Festas de Verão e a publicidade agressiva da Industria do Alcool sem prevenção


No seguimento do trabalho sobre as Festas de Verão e a publicidade agressiva da Industria do álcool da qual os jovens são  alvo, na nossa sociedade, já de si extremamente afectada pelo alcoolismo, desde há dezenas de anos (cultura que bebe), onde tem permanecido activo e intocável ao longo das gerações. Na pratica, o álcool (substancia psicoactiva, depressora do sistema nervoso central – droga licita) e o alcoolismo (doença referida no DSM - Manual de Diagnostico e Estatísticas das Perturbações Mentais e no CID - Classificação Internacional de Doenças) são fenómenos ignorados e negligenciados ainda em Portugal, a nível da saúde, da prevenção, da vontade dos políticos, da legislação e das consequências sociais (ex. violência domestica, acidentes sob o efeito do álcool, o consumo e abuso de bebidas alcoólicos por menores de idade, a prevenção, o tratamento).

Desta vez, convidei uma empresa municipal (Camara Municipal de Lisboa) a EGEAC a participar num pequeno questionário sobre as Festas dos Santos Populares e a Industria do Álcool, que mais uma vez agradeço a sua disponibilidade.
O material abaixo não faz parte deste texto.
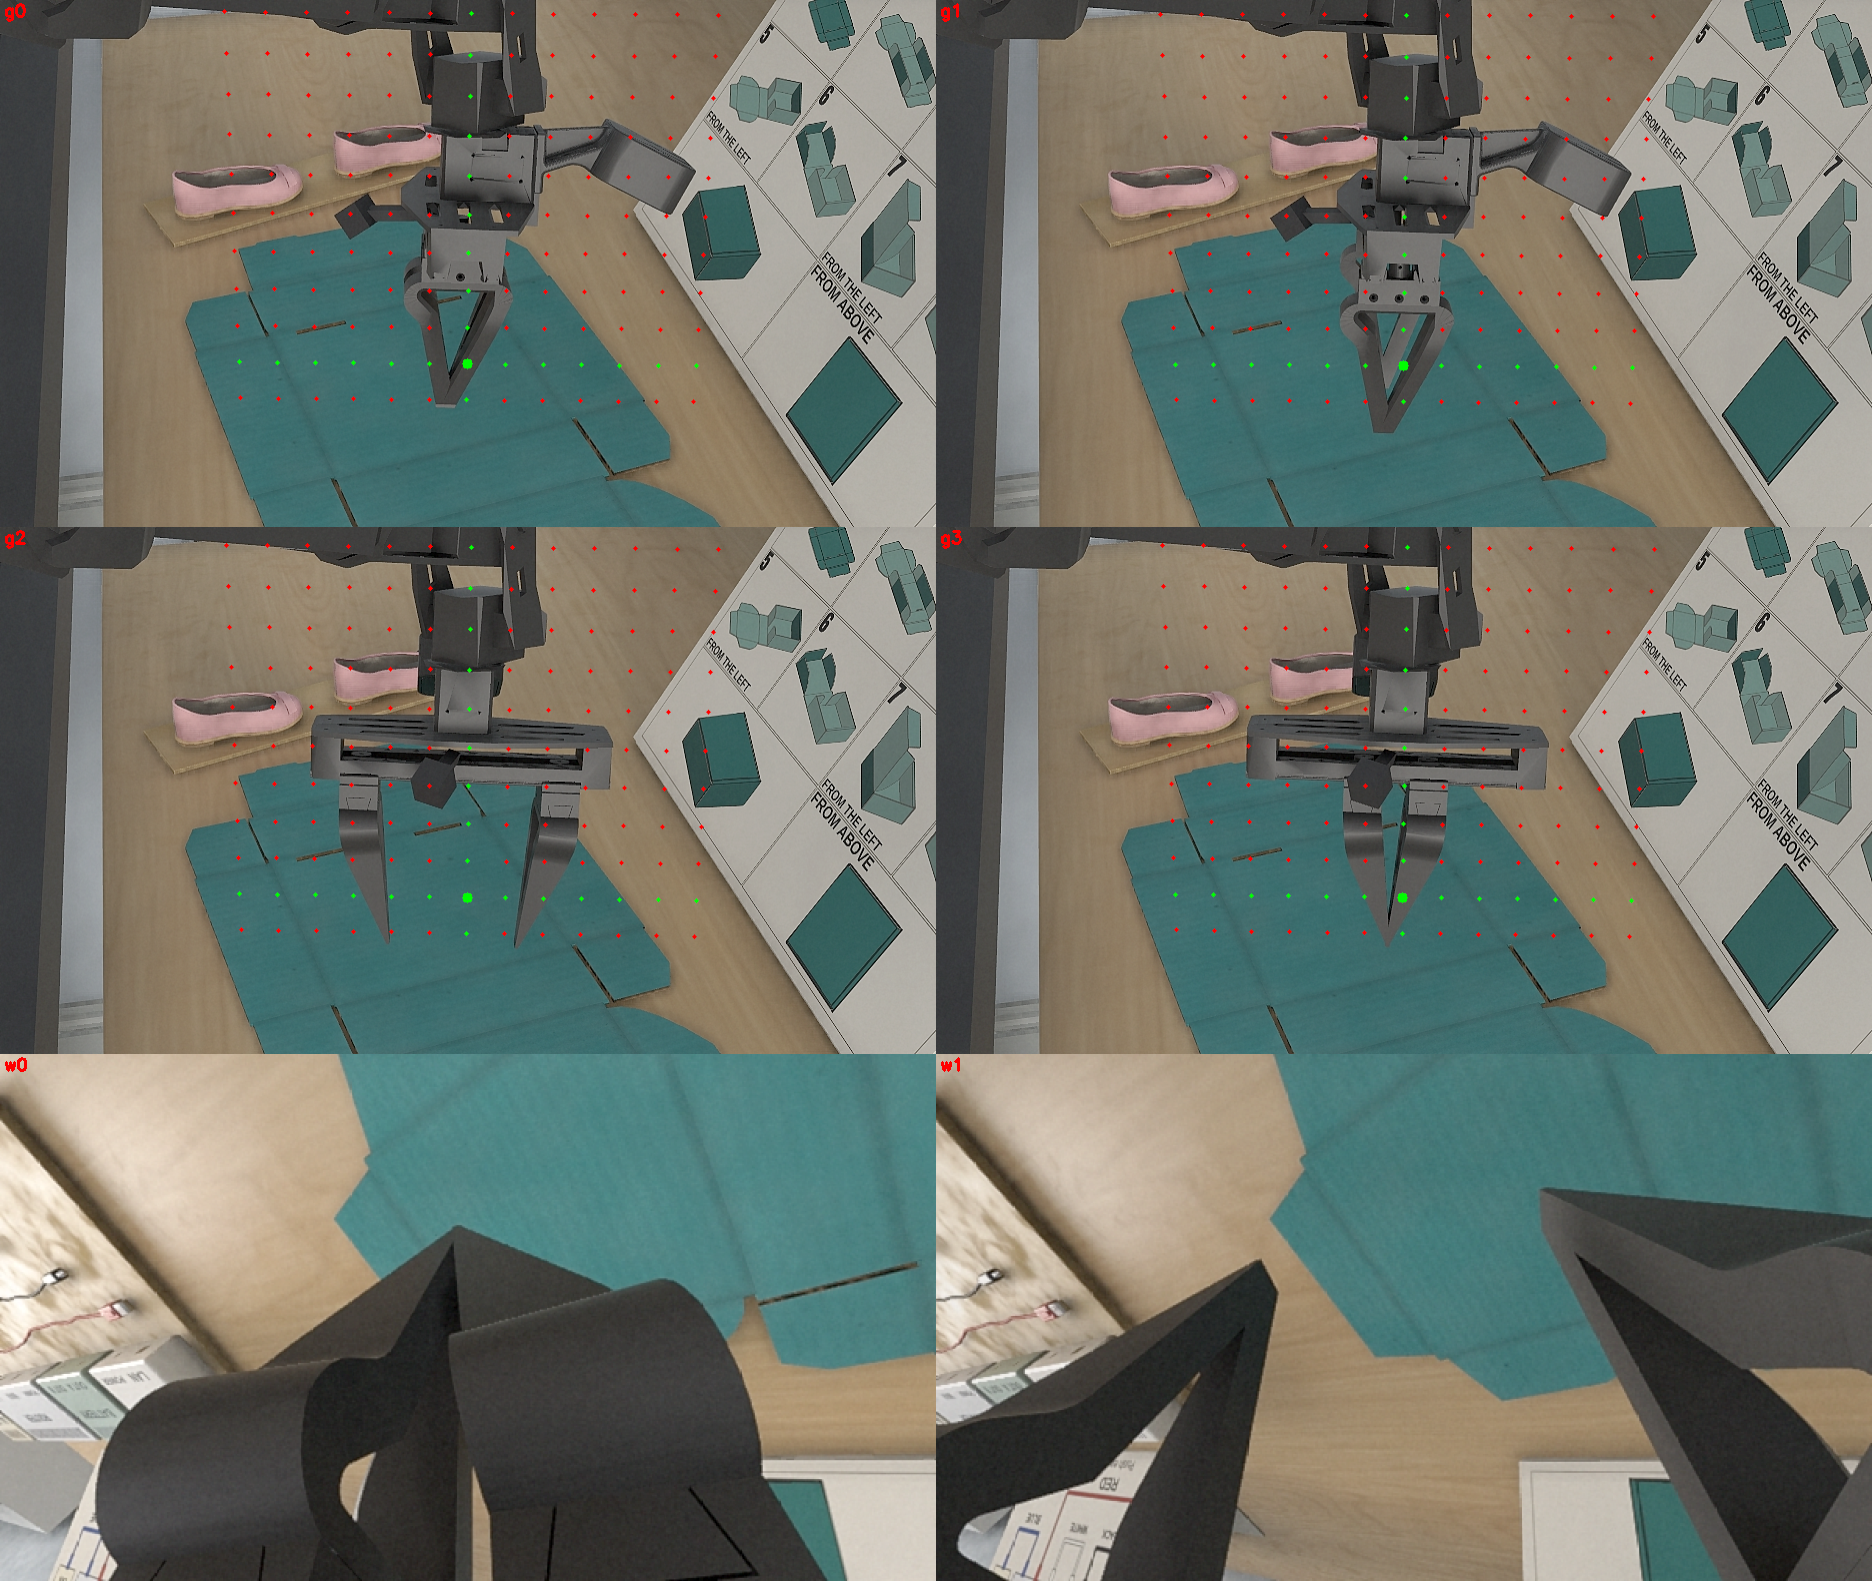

Gostaria de destacar a inexistência de entidades competentes e/ou medidas que visem a Prevenção das Dependências durante as Festas de Verão, porque o lucro está acima dos direitos dos jovens. 
As respostas vieram confirmar os piores receios: O Mundo dos Adultos não é seguro para alguns jovens vulneráveis.   



Exmos srs EGEAC

É um fenómeno recorrente, nesta altura do ano (Verão) a publicidade, o marketing agressivo e a venda em relação às bebidas alcoólicas, em especial das cervejas, assume uma proporção muito significativa e capaz de influenciar e encorajar o consumo das referidas bebidas, principalmente entre os mais jovens, isto é, novos consumidores (fidelização à marca), técnicas de marketing que visam o publico jovem e o binge drinking (abuso de bebidas alcoólicas cujo intuito é a intoxicação - embriaguez). Por exemplo, nas Queimas das Fitas, nos festivais de música e nos Santos Populares. Estes eventos sazonais movimentam milhares de pessoas, incluindo os jovens, e são extremamente lucrativos para as marcas de cerveja.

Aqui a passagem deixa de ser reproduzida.